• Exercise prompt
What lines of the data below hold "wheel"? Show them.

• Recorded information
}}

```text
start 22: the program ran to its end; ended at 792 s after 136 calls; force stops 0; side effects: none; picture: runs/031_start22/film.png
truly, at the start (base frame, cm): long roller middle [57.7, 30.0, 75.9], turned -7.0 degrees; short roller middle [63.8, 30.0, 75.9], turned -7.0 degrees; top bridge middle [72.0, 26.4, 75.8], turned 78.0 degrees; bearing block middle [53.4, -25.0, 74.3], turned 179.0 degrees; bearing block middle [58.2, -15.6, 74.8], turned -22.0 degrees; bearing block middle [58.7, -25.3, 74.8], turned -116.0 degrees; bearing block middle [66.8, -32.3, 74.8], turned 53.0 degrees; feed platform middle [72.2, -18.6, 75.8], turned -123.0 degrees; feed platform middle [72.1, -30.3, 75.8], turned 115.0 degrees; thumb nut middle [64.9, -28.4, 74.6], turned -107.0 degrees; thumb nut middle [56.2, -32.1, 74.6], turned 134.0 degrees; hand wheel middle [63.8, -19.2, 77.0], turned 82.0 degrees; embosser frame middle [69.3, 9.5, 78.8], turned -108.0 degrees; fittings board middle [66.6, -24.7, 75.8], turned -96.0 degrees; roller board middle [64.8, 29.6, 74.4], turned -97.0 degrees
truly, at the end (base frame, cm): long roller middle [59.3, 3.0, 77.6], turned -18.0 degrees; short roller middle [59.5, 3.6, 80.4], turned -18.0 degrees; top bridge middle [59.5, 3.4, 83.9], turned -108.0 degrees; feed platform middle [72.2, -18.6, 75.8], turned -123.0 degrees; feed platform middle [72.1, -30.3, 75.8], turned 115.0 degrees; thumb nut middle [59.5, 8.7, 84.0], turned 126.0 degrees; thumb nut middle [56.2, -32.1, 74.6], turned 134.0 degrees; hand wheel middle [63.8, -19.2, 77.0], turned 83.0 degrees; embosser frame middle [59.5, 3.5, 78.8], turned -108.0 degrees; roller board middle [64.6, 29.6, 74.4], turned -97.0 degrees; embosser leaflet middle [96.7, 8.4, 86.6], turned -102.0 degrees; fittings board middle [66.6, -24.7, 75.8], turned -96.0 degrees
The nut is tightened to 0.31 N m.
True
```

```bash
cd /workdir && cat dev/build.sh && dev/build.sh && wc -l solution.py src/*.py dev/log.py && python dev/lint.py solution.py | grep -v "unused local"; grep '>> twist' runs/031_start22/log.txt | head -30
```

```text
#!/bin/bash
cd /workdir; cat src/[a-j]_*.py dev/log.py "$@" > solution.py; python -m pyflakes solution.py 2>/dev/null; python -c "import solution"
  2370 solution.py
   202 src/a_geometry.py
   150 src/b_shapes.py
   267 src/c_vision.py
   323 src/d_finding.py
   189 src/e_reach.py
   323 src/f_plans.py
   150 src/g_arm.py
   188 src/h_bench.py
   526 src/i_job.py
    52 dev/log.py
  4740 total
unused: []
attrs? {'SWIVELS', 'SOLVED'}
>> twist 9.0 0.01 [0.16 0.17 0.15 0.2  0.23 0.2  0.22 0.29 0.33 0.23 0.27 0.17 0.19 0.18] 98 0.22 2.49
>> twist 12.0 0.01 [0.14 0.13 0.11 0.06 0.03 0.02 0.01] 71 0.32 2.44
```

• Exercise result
truly, at the start (base frame, cm): long roller middle [57.7, 30.0, 75.9], turned -7.0 degrees; short roller middle [63.8, 30.0, 75.9], turned -7.0 degrees; top bridge middle [72.0, 26.4, 75.8], turned 78.0 degrees; bearing block middle [53.4, -25.0, 74.3], turned 179.0 degrees; bearing block middle [58.2, -15.6, 74.8], turned -22.0 degrees; bearing block middle [58.7, -25.3, 74.8], turned -116.0 degrees; bearing block middle [66.8, -32.3, 74.8], turned 53.0 degrees; feed platform middle [72.2, -18.6, 75.8], turned -123.0 degrees; feed platform middle [72.1, -30.3, 75.8], turned 115.0 degrees; thumb nut middle [64.9, -28.4, 74.6], turned -107.0 degrees; thumb nut middle [56.2, -32.1, 74.6], turned 134.0 degrees; hand wheel middle [63.8, -19.2, 77.0], turned 82.0 degrees; embosser frame middle [69.3, 9.5, 78.8], turned -108.0 degrees; fittings board middle [66.6, -24.7, 75.8], turned -96.0 degrees; roller board middle [64.8, 29.6, 74.4], turned -97.0 degrees
truly, at the end (base frame, cm): long roller middle [59.3, 3.0, 77.6], turned -18.0 degrees; short roller middle [59.5, 3.6, 80.4], turned -18.0 degrees; top bridge middle [59.5, 3.4, 83.9], turned -108.0 degrees; feed platform middle [72.2, -18.6, 75.8], turned -123.0 degrees; feed platform middle [72.1, -30.3, 75.8], turned 115.0 degrees; thumb nut middle [59.5, 8.7, 84.0], turned 126.0 degrees; thumb nut middle [56.2, -32.1, 74.6], turned 134.0 degrees; hand wheel middle [63.8, -19.2, 77.0], turned 83.0 degrees; embosser frame middle [59.5, 3.5, 78.8], turned -108.0 degrees; roller board middle [64.6, 29.6, 74.4], turned -97.0 degrees; embosser leaflet middle [96.7, 8.4, 86.6], turned -102.0 degrees; fittings board middle [66.6, -24.7, 75.8], turned -96.0 degrees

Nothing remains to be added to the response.